Active Matter as a framework for living systems-inspired Robophysics
Giulia Janzen, Gaia Maselli, Juan F. Jimenez, Lia Garcia-Perez, D A Matoz Fernandez, Chantal Valeriani
TL;DR
This paper surveys how robophysics can be grounded in active-matter physics to understand and design living-system-inspired robotic collectives. It analyzes single-robot locomotion and the challenges of swarm-scale coordination, emphasizing local interaction rules, communication constraints, and scalable testing platforms. The authors argue that active matter provides the minimal ingredients for life-like collective motion, and advocate integrating perception, adaptability, and goal-directed behavior through machine learning and reinforcement learning to realize purposeful swarms. The work highlights the need for interdisciplinary collaboration across physics, robotics, and computer science to move from locomotion to programmable, energy-aware swarms capable of robust performance in complex environments.
Abstract
Robophysics investigates the physical principles that govern living-like robots operating in complex, realworld environments.
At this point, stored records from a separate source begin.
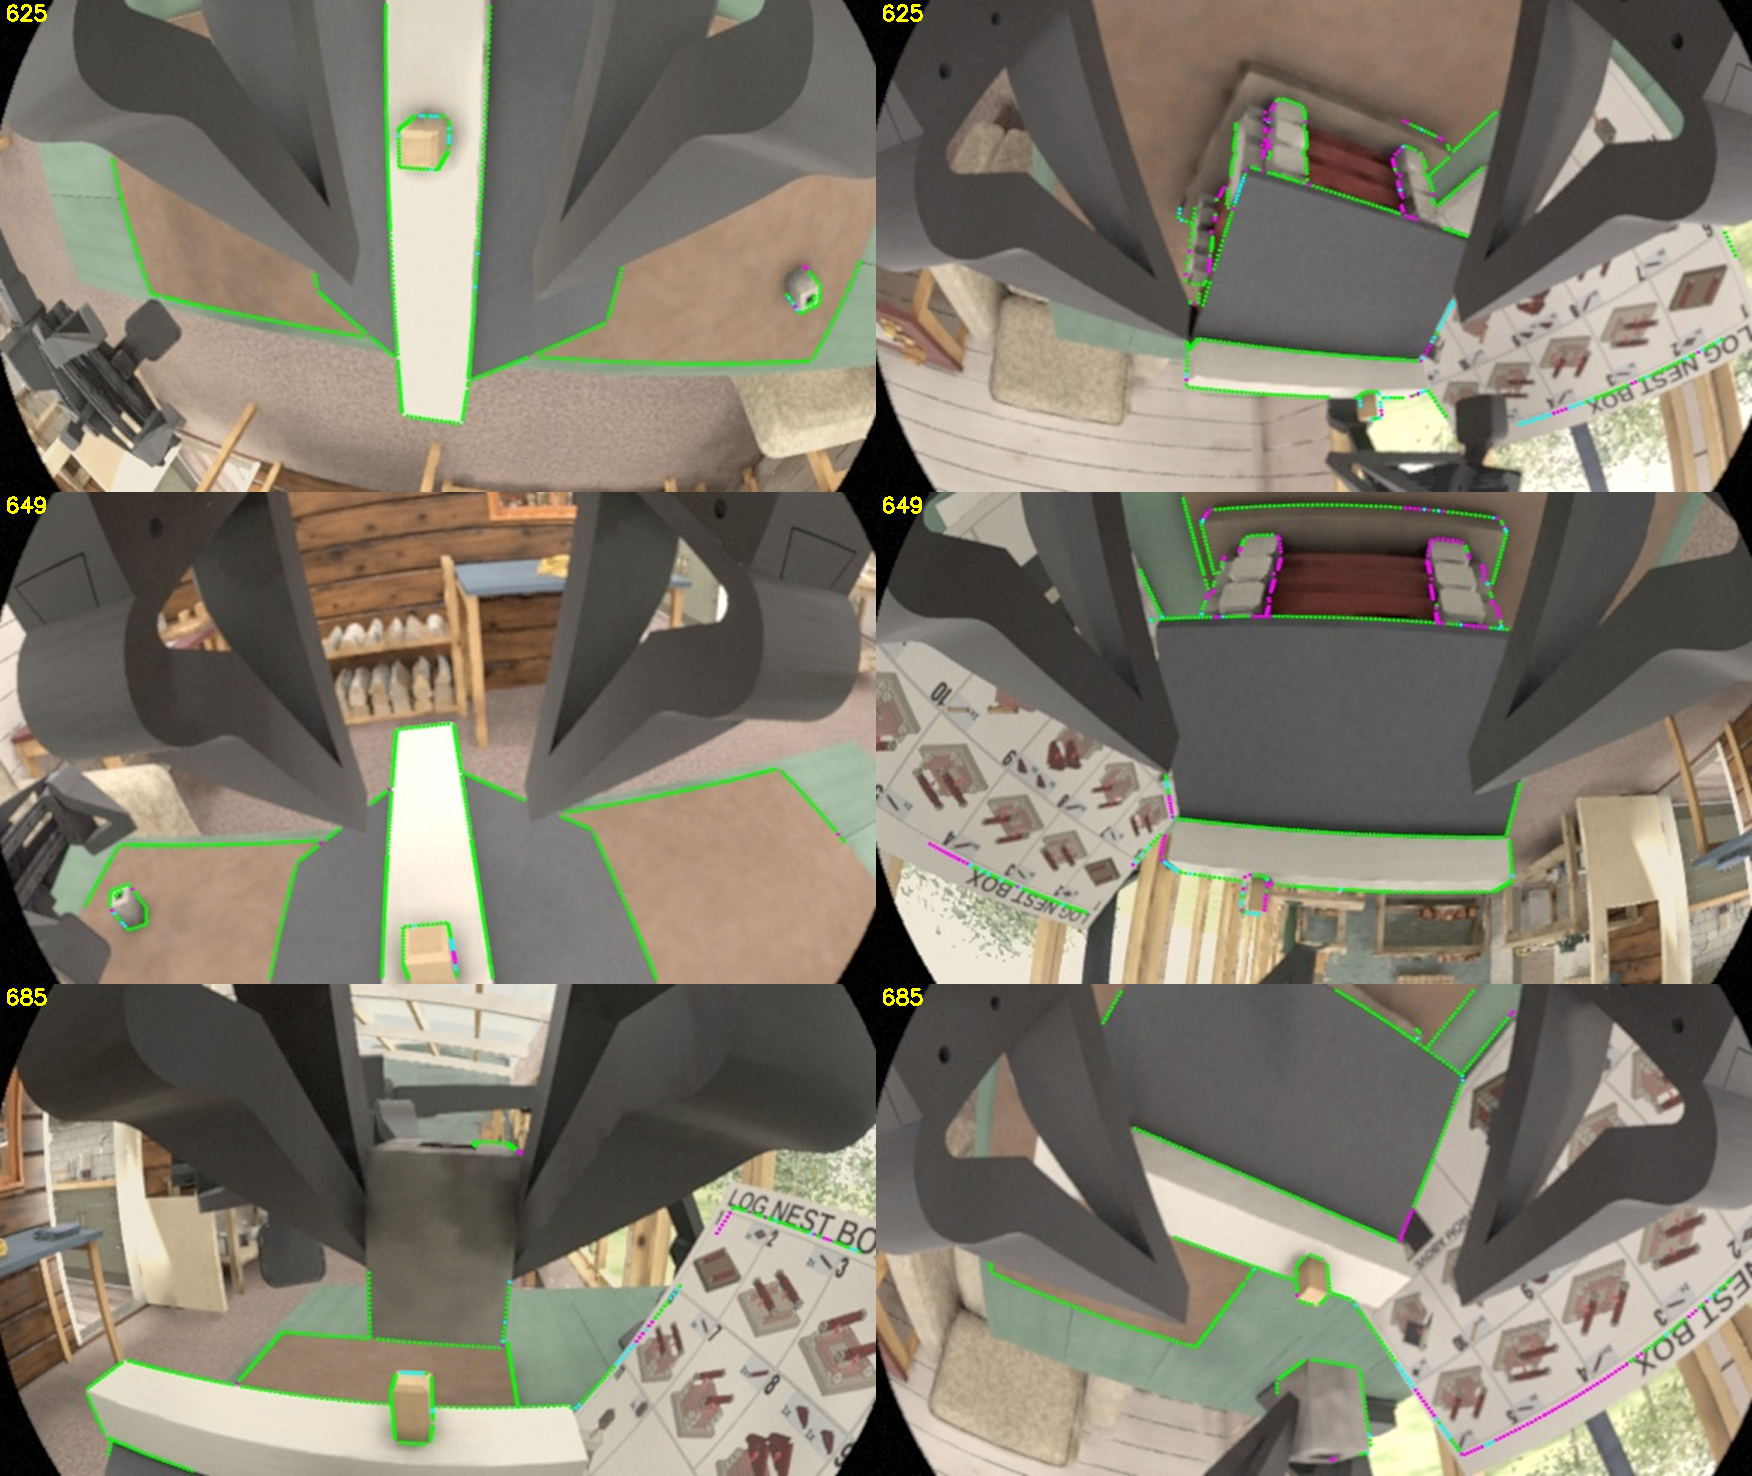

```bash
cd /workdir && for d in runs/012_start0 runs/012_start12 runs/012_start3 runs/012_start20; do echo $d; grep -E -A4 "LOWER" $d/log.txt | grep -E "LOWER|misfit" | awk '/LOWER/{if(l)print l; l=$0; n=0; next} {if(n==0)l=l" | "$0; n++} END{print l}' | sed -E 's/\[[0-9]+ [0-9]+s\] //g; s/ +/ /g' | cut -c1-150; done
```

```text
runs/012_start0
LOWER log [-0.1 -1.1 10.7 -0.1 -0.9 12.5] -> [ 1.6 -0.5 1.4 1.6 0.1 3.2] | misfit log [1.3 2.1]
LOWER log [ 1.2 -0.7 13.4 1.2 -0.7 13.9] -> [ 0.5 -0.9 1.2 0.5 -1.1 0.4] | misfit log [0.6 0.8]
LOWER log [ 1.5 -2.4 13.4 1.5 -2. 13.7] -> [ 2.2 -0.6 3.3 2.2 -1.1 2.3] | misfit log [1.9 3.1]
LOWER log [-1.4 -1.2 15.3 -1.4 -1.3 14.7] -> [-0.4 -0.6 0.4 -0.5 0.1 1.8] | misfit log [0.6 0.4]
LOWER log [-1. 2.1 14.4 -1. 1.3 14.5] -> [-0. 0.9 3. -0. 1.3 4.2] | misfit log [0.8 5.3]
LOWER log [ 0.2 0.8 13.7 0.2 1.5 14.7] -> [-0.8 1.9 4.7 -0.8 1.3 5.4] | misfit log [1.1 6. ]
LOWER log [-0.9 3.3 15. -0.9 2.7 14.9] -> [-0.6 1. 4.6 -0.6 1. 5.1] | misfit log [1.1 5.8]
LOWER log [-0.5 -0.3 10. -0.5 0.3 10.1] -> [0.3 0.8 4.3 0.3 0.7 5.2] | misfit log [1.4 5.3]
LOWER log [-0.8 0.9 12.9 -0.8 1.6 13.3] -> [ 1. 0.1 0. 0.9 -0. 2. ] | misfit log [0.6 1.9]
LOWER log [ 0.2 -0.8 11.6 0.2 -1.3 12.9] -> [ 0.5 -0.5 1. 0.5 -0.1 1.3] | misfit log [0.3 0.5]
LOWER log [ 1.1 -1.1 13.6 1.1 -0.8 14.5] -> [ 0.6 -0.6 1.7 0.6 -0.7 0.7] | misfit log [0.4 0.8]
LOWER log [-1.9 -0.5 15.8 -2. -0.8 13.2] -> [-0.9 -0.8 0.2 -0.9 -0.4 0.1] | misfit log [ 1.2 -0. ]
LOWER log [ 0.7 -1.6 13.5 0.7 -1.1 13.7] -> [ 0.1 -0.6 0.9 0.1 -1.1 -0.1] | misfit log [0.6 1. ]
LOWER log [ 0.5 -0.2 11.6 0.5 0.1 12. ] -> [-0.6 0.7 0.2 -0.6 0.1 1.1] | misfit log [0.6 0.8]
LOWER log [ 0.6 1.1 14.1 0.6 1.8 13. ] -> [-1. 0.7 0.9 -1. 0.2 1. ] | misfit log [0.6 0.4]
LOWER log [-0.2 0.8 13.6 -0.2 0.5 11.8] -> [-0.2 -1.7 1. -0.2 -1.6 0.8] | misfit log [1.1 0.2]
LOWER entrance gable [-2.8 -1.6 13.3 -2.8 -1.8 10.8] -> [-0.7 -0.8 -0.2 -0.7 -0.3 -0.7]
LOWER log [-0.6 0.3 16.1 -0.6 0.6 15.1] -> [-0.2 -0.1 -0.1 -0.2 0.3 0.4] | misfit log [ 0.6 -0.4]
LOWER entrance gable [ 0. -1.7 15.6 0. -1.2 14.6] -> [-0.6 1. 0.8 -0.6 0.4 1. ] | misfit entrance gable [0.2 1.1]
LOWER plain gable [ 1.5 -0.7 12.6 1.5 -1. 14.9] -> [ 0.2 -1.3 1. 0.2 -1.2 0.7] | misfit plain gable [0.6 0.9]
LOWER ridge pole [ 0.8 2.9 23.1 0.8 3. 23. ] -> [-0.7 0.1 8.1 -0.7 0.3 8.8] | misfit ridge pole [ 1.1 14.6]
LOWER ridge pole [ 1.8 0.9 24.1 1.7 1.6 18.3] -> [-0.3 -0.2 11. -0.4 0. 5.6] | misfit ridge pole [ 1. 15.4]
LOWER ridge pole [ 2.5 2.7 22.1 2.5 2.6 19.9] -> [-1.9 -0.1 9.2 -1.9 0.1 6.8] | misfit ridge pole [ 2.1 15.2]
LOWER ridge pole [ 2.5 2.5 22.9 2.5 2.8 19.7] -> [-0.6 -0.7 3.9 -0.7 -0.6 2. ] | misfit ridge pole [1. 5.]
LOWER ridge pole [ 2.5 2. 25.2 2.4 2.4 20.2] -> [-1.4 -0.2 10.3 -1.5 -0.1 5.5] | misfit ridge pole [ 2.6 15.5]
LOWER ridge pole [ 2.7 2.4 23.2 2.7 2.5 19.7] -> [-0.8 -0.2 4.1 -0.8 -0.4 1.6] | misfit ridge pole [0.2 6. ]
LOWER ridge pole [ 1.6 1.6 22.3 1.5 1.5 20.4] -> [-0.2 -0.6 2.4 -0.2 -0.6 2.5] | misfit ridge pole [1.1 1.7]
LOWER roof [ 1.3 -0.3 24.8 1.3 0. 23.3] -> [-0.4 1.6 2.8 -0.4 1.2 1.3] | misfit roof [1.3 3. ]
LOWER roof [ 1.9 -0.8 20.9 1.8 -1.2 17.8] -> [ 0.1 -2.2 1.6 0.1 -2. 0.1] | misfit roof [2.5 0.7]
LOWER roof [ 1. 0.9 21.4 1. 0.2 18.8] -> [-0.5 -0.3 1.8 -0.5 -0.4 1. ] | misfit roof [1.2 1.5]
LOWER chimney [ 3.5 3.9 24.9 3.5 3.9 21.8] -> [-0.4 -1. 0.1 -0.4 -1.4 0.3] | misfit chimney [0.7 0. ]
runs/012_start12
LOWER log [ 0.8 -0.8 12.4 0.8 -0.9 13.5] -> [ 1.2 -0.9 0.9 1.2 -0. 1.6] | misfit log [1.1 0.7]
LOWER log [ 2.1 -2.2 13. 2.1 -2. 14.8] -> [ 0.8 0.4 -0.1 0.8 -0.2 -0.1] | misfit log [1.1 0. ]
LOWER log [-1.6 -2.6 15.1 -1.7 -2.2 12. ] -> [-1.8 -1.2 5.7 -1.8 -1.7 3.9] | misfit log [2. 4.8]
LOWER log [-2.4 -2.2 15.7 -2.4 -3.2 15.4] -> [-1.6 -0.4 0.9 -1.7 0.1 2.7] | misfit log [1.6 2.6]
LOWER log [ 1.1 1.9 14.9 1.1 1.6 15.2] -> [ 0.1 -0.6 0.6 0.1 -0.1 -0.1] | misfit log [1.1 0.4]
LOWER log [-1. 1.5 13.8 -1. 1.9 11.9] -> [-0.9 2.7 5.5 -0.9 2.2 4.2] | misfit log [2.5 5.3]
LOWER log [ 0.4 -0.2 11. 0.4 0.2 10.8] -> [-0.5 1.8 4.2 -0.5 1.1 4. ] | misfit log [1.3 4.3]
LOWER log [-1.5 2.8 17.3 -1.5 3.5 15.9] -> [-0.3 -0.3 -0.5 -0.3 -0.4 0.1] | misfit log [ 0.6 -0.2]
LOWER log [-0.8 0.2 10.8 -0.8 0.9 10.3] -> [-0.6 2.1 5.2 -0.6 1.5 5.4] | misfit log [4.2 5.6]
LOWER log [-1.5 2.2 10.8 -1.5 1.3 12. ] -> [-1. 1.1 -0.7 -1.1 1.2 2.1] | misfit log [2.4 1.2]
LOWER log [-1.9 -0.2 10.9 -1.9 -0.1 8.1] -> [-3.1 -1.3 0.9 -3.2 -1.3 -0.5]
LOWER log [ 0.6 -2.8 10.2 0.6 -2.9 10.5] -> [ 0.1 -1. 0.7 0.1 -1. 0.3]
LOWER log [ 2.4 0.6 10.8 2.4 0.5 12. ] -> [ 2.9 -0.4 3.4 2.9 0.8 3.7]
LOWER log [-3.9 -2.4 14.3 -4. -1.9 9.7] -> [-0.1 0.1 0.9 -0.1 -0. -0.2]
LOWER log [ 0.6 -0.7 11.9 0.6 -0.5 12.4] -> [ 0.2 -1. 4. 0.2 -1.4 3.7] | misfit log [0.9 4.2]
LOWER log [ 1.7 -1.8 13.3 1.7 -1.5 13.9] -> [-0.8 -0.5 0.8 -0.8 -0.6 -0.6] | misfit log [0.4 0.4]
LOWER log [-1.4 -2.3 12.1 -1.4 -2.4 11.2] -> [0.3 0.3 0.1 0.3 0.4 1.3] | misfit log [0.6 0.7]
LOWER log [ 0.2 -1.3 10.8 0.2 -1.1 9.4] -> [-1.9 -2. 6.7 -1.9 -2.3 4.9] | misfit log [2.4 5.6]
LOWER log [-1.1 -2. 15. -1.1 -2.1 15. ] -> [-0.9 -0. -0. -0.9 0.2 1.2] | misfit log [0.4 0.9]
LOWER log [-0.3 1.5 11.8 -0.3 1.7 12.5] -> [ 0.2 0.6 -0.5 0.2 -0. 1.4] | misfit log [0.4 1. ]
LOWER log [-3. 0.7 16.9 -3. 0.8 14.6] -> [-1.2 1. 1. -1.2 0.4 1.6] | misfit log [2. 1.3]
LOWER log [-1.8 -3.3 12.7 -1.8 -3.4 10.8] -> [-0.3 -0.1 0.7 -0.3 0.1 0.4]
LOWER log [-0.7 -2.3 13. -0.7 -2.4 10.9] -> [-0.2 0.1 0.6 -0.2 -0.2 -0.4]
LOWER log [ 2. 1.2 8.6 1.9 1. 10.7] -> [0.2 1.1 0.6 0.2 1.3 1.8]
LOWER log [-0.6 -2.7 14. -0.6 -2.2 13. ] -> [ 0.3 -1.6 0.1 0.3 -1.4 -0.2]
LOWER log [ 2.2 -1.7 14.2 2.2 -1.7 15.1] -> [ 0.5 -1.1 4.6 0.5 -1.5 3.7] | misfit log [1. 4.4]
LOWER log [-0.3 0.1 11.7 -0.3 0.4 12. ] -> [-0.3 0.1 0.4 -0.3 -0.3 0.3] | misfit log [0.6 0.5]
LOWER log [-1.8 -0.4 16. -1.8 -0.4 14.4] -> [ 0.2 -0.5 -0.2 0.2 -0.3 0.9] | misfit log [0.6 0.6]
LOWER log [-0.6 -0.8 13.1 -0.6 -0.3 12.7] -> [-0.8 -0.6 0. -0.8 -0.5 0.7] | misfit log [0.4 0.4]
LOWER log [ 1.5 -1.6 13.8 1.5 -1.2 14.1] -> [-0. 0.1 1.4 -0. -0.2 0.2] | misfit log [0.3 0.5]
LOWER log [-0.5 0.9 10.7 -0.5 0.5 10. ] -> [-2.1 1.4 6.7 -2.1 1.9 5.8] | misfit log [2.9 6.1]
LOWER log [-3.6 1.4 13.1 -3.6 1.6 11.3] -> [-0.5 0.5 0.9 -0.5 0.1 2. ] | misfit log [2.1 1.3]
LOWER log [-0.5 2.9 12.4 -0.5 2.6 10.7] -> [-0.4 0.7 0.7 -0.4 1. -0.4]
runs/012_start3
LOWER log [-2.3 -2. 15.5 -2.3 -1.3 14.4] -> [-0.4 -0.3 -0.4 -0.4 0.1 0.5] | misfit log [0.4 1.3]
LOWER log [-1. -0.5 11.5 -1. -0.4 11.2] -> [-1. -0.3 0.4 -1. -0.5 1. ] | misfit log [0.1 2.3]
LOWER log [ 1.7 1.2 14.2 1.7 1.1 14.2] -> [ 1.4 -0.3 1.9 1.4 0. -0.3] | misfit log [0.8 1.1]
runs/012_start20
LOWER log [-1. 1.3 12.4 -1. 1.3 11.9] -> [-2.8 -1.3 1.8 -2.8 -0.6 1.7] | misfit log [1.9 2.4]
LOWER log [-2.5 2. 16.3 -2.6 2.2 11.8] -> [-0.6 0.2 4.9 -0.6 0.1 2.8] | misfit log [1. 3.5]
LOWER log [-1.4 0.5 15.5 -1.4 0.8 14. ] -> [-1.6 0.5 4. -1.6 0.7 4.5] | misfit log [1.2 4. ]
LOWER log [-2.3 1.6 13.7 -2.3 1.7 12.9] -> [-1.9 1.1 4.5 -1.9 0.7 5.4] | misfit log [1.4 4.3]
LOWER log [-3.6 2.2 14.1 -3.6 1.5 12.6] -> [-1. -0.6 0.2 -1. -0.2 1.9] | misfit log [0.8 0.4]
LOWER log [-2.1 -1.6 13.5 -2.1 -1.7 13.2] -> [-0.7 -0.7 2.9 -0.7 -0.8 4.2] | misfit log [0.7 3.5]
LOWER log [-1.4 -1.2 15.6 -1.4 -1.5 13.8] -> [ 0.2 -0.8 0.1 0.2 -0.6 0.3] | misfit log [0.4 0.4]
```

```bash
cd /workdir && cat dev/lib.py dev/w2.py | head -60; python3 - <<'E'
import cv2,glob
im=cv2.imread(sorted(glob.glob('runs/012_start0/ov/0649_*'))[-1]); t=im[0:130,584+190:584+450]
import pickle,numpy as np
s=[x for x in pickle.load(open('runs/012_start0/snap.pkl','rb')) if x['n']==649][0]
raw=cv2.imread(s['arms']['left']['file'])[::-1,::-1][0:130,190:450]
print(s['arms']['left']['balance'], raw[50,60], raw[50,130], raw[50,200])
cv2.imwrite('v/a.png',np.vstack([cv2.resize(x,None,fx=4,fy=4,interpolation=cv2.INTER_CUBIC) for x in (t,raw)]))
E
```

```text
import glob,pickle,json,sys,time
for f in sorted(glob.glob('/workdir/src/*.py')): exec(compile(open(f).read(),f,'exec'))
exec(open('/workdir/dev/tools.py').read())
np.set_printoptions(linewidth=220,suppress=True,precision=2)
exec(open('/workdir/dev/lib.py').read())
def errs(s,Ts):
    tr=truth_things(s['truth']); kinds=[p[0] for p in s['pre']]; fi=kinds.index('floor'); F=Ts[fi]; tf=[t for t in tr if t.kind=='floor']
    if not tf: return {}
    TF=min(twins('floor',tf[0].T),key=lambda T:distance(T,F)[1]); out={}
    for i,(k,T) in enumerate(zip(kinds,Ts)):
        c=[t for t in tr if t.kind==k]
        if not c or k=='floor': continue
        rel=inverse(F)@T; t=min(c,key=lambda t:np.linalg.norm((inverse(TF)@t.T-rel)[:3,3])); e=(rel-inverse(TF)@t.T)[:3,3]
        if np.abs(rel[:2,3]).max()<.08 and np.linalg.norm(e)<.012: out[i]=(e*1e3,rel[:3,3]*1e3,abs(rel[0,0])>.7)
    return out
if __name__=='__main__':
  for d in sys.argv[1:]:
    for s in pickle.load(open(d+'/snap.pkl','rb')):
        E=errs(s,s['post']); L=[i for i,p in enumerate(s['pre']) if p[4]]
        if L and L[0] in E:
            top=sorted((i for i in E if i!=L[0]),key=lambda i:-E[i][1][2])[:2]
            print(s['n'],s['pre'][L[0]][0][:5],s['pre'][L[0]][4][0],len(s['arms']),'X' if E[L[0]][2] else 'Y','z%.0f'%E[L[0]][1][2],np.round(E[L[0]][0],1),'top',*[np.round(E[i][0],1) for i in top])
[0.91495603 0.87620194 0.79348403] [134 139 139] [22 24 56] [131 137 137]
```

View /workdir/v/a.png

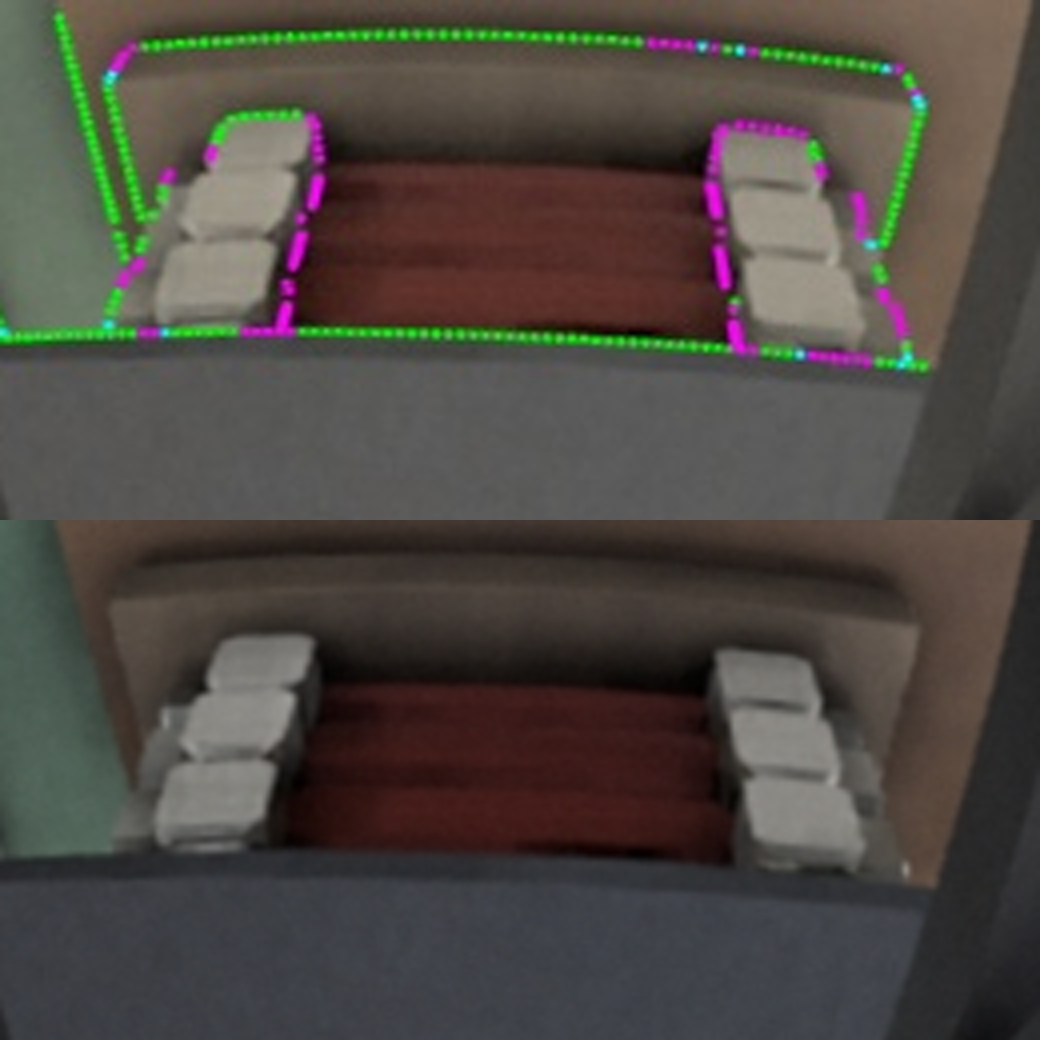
Despite remarkable technological advances, robots continue to face fundamental efficiency limitations. At the level of individual units, locomotion remains a challenge, while at the collective level, robot swarms struggle to achieve shared purpose, coordination, communication, and cost efficiency. This perspective article examines the key challenges faced by bio-inspired robotic collectives and highlights recent research efforts that incorporate principles from active-matter physics and biology into the modeling and design of robot swarms.